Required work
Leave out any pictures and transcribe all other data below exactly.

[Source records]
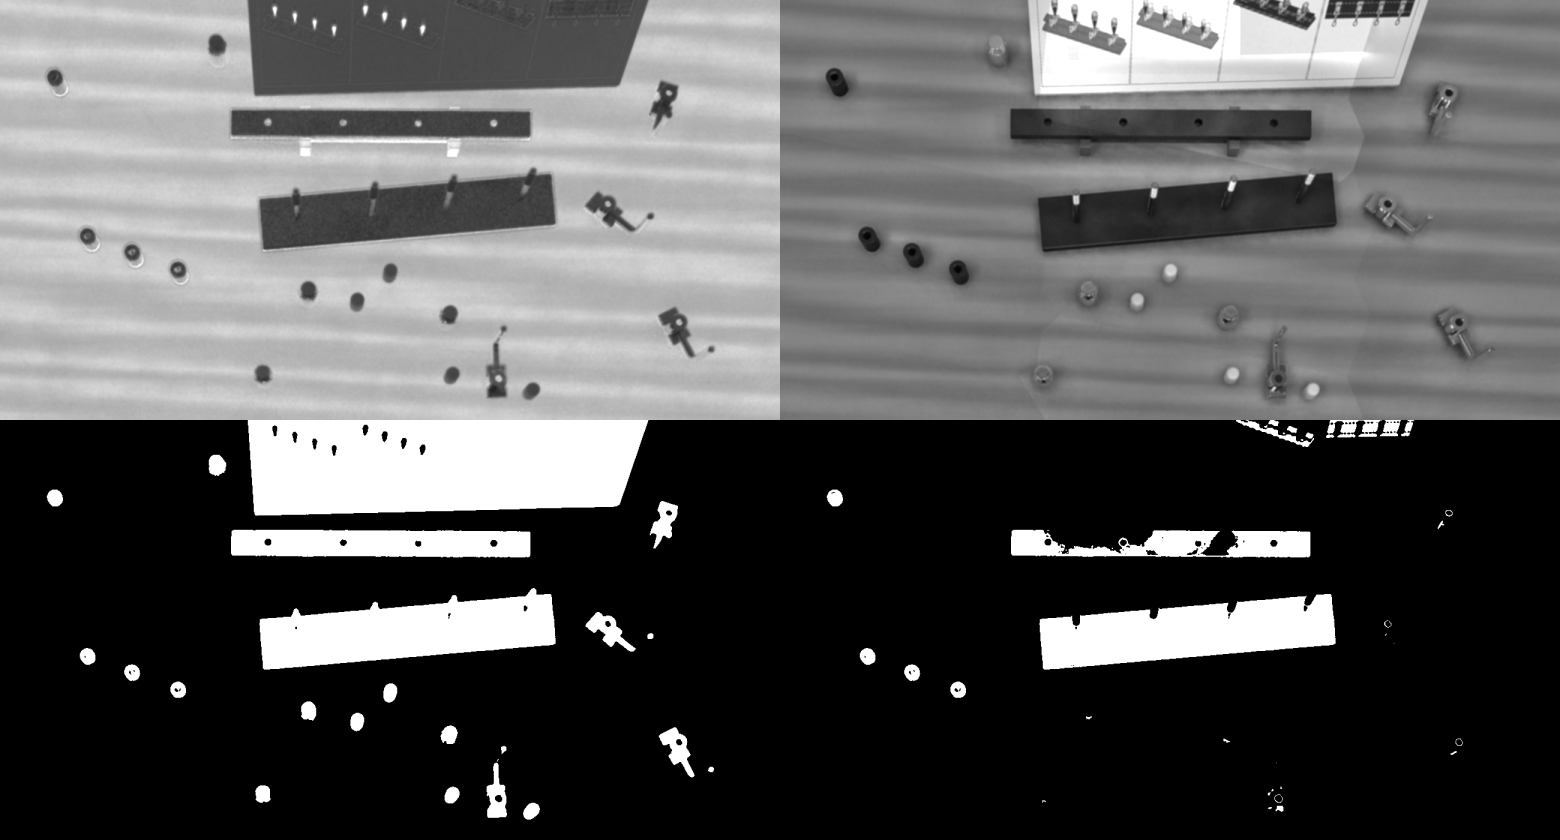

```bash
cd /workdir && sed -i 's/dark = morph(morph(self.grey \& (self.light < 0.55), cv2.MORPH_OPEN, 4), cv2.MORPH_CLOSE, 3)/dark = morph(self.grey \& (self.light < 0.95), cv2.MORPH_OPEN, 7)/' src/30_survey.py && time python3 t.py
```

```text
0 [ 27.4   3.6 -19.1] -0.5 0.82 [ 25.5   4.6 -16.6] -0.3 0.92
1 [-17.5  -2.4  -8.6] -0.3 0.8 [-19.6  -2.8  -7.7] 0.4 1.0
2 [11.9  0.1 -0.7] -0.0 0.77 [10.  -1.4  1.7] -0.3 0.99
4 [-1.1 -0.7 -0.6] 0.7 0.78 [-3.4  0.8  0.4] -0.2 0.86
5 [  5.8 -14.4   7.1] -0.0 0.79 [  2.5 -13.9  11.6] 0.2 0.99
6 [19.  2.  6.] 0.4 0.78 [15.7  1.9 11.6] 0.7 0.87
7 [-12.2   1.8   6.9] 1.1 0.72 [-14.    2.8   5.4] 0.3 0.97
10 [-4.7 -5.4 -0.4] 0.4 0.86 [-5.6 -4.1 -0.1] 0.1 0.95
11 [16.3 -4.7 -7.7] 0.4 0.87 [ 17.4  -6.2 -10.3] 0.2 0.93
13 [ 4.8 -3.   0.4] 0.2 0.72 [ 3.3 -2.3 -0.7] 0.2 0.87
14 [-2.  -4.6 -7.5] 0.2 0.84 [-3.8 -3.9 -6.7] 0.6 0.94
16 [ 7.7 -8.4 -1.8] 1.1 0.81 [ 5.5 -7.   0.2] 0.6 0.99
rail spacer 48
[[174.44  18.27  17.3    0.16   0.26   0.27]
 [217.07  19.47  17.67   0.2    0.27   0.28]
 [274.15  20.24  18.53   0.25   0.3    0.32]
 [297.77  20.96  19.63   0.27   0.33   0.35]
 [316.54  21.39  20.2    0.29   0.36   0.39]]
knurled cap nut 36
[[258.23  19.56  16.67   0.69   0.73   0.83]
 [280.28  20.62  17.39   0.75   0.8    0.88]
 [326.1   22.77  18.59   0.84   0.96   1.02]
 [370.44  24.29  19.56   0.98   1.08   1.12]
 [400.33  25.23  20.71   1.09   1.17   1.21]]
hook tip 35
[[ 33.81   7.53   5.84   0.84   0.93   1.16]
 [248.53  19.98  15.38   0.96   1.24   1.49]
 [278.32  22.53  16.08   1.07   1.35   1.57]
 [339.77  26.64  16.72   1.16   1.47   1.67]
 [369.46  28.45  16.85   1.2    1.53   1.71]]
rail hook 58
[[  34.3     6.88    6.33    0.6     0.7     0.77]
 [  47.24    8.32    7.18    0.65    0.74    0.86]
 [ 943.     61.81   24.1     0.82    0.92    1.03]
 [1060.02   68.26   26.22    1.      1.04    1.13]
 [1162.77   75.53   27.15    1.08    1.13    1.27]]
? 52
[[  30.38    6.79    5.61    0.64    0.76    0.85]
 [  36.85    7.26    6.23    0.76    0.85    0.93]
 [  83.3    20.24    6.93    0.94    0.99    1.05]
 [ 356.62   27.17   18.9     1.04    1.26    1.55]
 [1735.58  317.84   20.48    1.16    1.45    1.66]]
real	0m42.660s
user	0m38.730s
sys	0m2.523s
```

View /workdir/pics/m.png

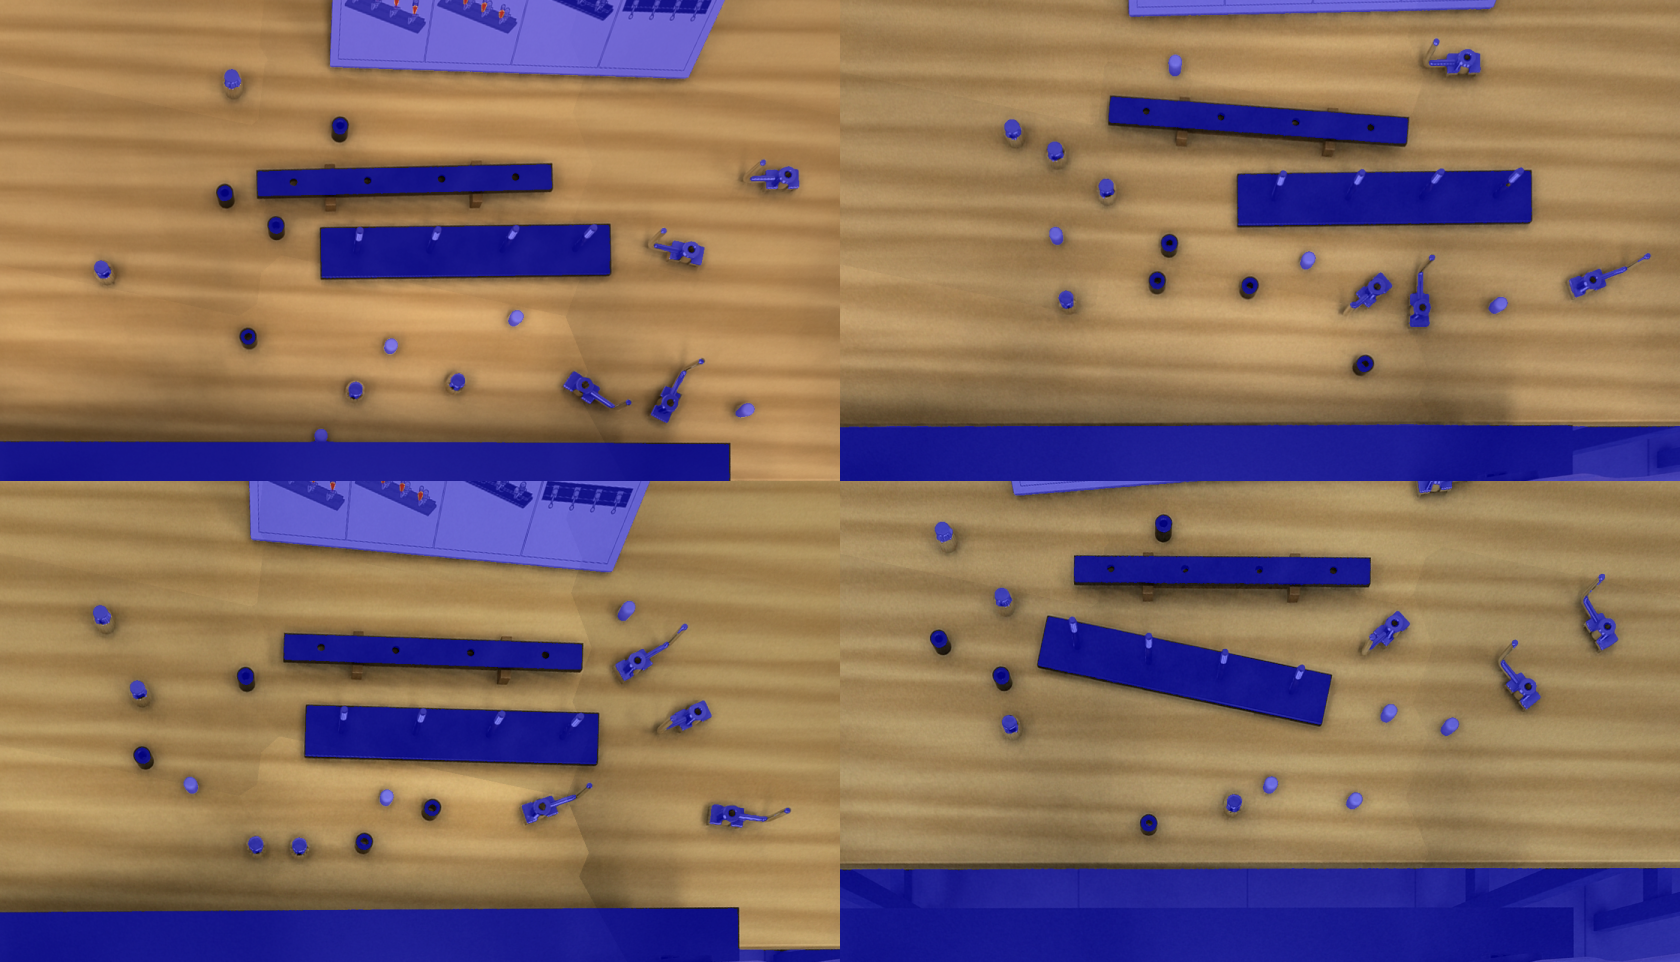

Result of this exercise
```bash
cd /workdir && sed -i 's/dark = morph(morph(self.grey \& (self.light < 0.55), cv2.MORPH_OPEN, 4), cv2.MORPH_CLOSE, 3)/dark = morph(self.grey \& (self.light < 0.95), cv2.MORPH_OPEN, 7)/' src/30_survey.py && time python3 t.py
```

```text
0 [ 27.4   3.6 -19.1] -0.5 0.82 [ 25.5   4.6 -16.6] -0.3 0.92
1 [-17.5  -2.4  -8.6] -0.3 0.8 [-19.6  -2.8  -7.7] 0.4 1.0
2 [11.9  0.1 -0.7] -0.0 0.77 [10.  -1.4  1.7] -0.3 0.99
4 [-1.1 -0.7 -0.6] 0.7 0.78 [-3.4  0.8  0.4] -0.2 0.86
5 [  5.8 -14.4   7.1] -0.0 0.79 [  2.5 -13.9  11.6] 0.2 0.99
6 [19.  2.  6.] 0.4 0.78 [15.7  1.9 11.6] 0.7 0.87
7 [-12.2   1.8   6.9] 1.1 0.72 [-14.    2.8   5.4] 0.3 0.97
10 [-4.7 -5.4 -0.4] 0.4 0.86 [-5.6 -4.1 -0.1] 0.1 0.95
11 [16.3 -4.7 -7.7] 0.4 0.87 [ 17.4  -6.2 -10.3] 0.2 0.93
13 [ 4.8 -3.   0.4] 0.2 0.72 [ 3.3 -2.3 -0.7] 0.2 0.87
14 [-2.  -4.6 -7.5] 0.2 0.84 [-3.8 -3.9 -6.7] 0.6 0.94
16 [ 7.7 -8.4 -1.8] 1.1 0.81 [ 5.5 -7.   0.2] 0.6 0.99
rail spacer 48
[[174.44  18.27  17.3    0.16   0.26   0.27]
 [217.07  19.47  17.67   0.2    0.27   0.28]
 [274.15  20.24  18.53   0.25   0.3    0.32]
 [297.77  20.96  19.63   0.27   0.33   0.35]
 [316.54  21.39  20.2    0.29   0.36   0.39]]
knurled cap nut 36
[[258.23  19.56  16.67   0.69   0.73   0.83]
 [280.28  20.62  17.39   0.75   0.8    0.88]
 [326.1   22.77  18.59   0.84   0.96   1.02]
 [370.44  24.29  19.56   0.98   1.08   1.12]
 [400.33  25.23  20.71   1.09   1.17   1.21]]
hook tip 35
[[ 33.81   7.53   5.84   0.84   0.93   1.16]
 [248.53  19.98  15.38   0.96   1.24   1.49]
 [278.32  22.53  16.08   1.07   1.35   1.57]
 [339.77  26.64  16.72   1.16   1.47   1.67]
 [369.46  28.45  16.85   1.2    1.53   1.71]]
rail hook 58
[[  34.3     6.88    6.33    0.6     0.7     0.77]
 [  47.24    8.32    7.18    0.65    0.74    0.86]
 [ 943.     61.81   24.1     0.82    0.92    1.03]
 [1060.02   68.26   26.22    1.      1.04    1.13]
 [1162.77   75.53   27.15    1.08    1.13    1.27]]
? 52
[[  30.38    6.79    5.61    0.64    0.76    0.85]
 [  36.85    7.26    6.23    0.76    0.85    0.93]
 [  83.3    20.24    6.93    0.94    0.99    1.05]
 [ 356.62   27.17   18.9     1.04    1.26    1.55]
 [1735.58  317.84   20.48    1.16    1.45    1.66]]
real	0m42.660s
user	0m38.730s
sys	0m2.523s
```

View /workdir/pics/m.png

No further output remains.